= John George Gibson =

Irish lawyer, judge and Conservative politician

John George Gibson PC, QC (13 February 1846 – 28 June 1923), was an Irish lawyer, judge and Conservative politician.

==Background and education==
Gibson was the youngest son of William Gibson of Merrion Square, Dublin, and Rockforest, County Tipperary, and his first wife Louisa Grant, daughter of Joseph Grant, barrister, of Dublin. Edward Gibson, 1st Baron Ashbourne, was his elder brother.
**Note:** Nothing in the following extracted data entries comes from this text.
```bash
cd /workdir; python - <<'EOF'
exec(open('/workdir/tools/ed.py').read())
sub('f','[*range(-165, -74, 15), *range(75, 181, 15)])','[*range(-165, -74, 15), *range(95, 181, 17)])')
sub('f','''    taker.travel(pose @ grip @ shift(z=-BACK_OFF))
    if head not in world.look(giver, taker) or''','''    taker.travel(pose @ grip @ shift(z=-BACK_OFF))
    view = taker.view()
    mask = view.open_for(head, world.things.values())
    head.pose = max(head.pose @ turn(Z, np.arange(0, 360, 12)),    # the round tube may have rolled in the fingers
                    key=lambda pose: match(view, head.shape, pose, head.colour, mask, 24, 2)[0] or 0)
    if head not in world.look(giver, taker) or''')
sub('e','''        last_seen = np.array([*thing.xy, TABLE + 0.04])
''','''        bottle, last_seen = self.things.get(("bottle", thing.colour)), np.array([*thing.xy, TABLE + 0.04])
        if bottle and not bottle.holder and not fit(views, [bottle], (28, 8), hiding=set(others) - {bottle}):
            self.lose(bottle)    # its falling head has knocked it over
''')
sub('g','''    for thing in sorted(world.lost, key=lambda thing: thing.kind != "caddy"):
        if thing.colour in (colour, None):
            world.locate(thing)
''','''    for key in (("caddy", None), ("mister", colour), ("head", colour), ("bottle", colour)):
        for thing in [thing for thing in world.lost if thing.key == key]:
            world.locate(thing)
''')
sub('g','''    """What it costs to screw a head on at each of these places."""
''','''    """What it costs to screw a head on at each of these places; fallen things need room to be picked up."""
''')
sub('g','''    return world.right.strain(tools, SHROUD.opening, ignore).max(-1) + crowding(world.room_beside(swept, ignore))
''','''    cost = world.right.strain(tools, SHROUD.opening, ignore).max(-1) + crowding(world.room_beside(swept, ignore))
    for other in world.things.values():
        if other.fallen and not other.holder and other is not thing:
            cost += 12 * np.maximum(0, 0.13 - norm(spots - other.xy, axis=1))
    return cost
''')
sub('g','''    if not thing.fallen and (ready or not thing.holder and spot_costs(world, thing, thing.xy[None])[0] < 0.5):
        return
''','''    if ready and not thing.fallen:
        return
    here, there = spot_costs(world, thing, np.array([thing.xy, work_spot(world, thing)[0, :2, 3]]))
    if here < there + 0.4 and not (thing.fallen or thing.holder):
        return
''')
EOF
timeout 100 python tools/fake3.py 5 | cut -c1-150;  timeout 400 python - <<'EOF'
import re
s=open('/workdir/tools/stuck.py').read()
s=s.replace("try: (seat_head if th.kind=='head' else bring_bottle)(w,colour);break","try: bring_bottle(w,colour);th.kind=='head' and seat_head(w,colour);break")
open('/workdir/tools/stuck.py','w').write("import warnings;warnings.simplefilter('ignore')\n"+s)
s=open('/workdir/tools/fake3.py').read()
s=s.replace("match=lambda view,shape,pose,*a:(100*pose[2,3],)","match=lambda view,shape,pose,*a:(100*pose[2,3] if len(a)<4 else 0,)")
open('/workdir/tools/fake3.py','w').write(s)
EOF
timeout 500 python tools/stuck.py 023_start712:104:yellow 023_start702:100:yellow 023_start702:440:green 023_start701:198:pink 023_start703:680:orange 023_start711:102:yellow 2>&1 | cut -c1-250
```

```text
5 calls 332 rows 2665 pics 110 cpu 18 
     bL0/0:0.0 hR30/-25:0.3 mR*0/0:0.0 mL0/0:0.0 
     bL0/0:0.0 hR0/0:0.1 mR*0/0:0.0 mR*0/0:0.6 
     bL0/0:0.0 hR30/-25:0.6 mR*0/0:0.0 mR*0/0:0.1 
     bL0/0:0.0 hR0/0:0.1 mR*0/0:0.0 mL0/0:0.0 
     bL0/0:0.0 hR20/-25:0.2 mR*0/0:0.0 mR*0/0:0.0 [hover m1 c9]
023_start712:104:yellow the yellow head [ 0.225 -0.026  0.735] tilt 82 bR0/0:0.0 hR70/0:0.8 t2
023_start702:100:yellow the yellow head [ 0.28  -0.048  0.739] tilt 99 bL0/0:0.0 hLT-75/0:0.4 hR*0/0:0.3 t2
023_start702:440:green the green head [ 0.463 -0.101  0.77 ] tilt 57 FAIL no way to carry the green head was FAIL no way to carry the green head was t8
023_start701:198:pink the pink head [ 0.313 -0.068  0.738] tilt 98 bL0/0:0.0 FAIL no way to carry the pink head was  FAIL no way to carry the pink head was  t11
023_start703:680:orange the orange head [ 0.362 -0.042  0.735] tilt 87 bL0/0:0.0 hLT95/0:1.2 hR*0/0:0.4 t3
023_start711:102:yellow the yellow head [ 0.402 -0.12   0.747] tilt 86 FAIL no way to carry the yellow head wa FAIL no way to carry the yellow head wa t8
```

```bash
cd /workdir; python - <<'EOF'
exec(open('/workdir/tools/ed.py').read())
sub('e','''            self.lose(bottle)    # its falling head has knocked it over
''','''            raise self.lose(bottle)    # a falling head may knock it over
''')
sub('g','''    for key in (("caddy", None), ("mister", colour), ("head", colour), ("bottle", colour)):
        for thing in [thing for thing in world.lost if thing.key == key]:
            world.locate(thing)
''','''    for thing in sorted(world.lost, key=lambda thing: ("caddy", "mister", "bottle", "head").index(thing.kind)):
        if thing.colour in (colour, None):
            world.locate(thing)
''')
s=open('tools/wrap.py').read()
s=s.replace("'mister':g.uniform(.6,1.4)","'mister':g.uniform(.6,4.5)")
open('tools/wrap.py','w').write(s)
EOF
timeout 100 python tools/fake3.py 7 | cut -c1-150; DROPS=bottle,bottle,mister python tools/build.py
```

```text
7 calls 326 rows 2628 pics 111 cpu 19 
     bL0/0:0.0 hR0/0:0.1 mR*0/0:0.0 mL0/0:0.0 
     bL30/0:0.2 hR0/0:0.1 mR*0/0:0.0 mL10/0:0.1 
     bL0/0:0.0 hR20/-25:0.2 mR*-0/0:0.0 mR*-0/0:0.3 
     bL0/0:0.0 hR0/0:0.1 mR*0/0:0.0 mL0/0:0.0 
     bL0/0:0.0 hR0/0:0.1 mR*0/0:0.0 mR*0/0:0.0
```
He was educated at Trinity College Dublin and was called to the bar at the King's Inns, Dublin in 1870.

==Legal career==
Gibson was made an Irish Queen's Counsel in 1880, and Third Irish Serjeant in 1885. In 1885 he was elected Member of Parliament for Liverpool Walton. He was Solicitor General for Ireland from November 1885 to January 1886 and Attorney-General for Ireland from 1887 to 1888. He resigned his seat in 1888 to become an Irish High Court Judge.

Maurice Healy in his memoir The Old Munster Circuit praises Gibson's charm, eloquence, dignity and sense of fairness, although he rated him below his brother Lord Ashbourne as a lawyer. Arguably Healy underestimated Gibson as a judge: his judgment in Fox v. Higgins remains the definitive analysis of the curious "triangular" employment situation in Ireland involving an individual teacher, the school board and the Minister for Education, and it is still regularly quoted.

==Family==
In 1871, Gibson married his cousin, Ann Sophia Matilda Hare, daughter of Reverend John Hare of Deer Park, County Tipperary and Mary Pennefather, and had eight children, of whom only four - John, William, Anne, and Charlotte - survived infancy. Anne died in 1911, aged only 34. Maurice Healy in The Old Munster Circuit records the touching story of how her father, despite his desperate concern about Anne's serious illness, tried to hold the Cork assizes in the normal way: but the members of the Irish Bar, out of compassion, found excuses to adjourn all the cases in the legal calendar. Gibson, a man of strong emotions, was so moved by this kindness that he burst into tears.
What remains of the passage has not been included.